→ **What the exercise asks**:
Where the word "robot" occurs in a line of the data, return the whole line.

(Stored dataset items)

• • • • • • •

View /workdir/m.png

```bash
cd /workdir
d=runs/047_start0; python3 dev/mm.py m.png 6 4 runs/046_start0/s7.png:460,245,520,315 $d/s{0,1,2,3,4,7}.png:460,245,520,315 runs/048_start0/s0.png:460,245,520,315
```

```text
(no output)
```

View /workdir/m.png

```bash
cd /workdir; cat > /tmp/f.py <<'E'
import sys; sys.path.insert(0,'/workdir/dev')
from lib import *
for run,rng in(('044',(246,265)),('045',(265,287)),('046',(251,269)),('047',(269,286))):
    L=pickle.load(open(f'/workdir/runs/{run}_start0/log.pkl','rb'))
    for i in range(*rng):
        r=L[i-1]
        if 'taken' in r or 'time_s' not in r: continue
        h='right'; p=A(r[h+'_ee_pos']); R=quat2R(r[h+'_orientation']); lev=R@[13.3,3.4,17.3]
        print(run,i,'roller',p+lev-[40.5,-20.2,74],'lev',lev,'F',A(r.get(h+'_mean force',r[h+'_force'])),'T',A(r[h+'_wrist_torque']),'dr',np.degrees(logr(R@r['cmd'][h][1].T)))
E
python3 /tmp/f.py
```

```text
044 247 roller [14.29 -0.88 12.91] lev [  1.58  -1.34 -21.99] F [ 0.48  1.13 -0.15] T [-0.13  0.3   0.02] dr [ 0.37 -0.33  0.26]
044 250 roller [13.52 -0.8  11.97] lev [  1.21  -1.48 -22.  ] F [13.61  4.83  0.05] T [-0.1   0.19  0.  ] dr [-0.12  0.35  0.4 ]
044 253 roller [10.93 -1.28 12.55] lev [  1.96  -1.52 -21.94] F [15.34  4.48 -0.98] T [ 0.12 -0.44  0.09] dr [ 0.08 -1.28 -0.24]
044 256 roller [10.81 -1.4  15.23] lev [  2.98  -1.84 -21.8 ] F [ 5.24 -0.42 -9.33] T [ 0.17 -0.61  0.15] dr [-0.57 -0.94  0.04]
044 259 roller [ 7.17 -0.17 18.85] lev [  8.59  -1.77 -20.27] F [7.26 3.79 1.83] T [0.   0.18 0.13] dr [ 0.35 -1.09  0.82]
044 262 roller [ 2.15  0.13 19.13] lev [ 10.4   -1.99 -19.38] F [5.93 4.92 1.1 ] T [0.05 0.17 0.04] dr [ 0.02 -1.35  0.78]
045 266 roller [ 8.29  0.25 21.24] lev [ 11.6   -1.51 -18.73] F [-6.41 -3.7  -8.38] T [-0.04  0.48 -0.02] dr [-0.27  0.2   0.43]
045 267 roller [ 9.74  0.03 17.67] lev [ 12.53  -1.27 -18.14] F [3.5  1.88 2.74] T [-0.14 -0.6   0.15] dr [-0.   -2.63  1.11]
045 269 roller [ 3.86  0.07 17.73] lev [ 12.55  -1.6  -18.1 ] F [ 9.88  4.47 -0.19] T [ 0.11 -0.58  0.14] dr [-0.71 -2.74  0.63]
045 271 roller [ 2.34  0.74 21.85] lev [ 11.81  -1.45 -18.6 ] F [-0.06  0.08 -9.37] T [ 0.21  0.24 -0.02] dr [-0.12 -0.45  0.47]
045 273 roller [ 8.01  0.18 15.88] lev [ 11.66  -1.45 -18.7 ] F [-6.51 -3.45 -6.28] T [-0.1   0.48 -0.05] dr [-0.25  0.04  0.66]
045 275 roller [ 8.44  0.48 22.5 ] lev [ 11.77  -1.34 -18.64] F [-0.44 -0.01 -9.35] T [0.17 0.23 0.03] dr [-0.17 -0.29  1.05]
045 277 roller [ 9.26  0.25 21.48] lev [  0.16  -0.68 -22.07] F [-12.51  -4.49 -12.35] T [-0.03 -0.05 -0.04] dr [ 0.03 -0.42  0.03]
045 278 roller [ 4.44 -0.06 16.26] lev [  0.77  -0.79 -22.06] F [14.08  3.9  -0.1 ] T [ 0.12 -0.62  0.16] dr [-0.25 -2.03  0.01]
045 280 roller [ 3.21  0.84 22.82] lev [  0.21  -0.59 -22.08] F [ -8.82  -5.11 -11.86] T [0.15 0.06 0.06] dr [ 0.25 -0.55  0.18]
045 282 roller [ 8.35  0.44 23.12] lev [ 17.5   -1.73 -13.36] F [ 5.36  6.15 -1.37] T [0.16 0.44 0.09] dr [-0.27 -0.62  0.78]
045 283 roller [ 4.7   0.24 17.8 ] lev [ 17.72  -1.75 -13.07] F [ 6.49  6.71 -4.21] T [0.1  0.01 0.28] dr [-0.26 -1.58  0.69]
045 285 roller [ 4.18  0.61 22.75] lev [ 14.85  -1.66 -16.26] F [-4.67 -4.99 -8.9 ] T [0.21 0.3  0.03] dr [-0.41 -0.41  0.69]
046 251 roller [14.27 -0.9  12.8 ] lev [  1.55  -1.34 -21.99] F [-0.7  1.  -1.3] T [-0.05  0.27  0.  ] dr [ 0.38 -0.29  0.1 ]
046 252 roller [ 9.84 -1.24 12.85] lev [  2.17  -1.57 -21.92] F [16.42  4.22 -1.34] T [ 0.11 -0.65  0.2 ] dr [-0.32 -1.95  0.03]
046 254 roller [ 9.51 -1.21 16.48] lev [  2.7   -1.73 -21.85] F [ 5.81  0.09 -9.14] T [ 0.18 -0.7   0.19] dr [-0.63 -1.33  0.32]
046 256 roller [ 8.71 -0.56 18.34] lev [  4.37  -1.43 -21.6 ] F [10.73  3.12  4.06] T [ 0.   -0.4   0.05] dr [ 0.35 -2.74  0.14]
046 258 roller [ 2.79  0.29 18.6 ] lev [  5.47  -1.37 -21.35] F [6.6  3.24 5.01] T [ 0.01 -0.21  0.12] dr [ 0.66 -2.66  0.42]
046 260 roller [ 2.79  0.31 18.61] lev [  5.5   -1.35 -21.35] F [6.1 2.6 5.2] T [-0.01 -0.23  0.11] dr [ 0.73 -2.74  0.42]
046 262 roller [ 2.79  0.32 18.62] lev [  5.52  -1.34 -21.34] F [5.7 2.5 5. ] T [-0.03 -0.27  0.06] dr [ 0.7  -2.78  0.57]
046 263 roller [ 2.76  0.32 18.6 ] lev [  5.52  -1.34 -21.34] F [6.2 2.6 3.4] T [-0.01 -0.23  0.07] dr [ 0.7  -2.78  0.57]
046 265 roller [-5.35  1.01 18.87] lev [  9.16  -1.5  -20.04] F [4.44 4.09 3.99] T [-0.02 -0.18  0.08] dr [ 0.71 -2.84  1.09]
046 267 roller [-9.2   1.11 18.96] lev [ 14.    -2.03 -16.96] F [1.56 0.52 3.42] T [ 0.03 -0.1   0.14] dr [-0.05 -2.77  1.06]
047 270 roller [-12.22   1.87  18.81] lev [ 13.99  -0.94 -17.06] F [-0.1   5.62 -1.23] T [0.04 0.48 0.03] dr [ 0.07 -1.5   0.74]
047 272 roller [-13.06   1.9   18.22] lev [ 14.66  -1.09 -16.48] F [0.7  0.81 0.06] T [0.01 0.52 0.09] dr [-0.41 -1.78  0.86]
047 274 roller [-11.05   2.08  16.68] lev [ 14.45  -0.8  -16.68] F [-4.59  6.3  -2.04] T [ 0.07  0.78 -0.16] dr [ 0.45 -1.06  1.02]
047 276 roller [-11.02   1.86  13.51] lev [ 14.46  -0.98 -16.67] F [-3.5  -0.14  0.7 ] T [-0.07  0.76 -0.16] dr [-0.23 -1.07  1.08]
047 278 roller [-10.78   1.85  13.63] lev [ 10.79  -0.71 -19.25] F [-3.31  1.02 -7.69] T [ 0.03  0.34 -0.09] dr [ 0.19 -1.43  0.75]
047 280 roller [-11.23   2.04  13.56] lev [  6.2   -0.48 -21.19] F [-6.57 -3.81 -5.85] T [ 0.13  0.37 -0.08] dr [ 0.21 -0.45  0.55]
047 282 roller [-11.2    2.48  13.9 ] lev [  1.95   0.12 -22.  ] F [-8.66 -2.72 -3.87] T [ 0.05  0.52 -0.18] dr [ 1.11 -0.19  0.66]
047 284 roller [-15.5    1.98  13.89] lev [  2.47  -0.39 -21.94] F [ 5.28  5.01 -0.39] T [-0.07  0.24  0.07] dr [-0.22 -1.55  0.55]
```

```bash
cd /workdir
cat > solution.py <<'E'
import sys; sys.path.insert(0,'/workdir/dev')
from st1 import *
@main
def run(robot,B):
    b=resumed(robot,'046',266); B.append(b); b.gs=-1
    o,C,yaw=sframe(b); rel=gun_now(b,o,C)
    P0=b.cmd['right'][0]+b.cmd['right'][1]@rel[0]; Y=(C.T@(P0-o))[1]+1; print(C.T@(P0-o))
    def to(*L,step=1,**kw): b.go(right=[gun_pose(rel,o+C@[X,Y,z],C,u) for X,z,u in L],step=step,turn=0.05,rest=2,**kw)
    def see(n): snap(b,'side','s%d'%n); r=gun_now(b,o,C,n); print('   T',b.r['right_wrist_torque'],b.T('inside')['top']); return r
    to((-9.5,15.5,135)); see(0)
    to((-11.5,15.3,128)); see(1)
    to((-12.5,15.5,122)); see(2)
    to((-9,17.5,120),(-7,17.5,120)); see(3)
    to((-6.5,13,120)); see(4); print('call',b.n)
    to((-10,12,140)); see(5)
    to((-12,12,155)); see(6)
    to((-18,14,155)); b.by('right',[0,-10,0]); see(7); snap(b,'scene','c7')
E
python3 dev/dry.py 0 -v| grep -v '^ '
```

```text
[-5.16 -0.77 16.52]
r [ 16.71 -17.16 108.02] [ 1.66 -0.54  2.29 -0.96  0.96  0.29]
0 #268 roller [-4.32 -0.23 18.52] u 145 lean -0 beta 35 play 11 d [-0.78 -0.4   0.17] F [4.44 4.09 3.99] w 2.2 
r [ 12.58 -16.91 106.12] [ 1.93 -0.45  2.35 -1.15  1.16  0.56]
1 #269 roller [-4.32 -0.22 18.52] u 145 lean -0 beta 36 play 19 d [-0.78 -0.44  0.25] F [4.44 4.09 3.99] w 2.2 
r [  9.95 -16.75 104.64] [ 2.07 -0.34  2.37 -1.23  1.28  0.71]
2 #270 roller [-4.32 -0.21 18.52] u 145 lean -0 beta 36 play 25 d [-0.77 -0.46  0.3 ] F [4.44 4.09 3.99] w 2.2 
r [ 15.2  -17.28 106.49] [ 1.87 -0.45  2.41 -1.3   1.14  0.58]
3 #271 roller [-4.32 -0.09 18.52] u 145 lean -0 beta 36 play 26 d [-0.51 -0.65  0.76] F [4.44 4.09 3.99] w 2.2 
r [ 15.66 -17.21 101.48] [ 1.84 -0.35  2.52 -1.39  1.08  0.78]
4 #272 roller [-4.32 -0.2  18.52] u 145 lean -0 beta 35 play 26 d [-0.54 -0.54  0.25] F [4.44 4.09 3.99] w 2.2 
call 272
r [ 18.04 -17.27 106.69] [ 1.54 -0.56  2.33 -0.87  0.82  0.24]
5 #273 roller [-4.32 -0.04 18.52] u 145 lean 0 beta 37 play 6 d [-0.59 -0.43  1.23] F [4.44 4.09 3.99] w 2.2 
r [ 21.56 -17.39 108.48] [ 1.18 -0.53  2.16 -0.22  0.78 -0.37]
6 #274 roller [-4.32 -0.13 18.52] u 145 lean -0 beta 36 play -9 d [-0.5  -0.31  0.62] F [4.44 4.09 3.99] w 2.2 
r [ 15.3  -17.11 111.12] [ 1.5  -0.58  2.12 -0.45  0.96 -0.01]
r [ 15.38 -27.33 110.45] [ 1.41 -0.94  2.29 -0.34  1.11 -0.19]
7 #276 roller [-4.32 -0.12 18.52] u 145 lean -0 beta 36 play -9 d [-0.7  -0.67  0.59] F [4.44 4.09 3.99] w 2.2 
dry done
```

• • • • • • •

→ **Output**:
def run(robot,B):
    b=resumed(robot,'046',266); B.append(b); b.gs=-1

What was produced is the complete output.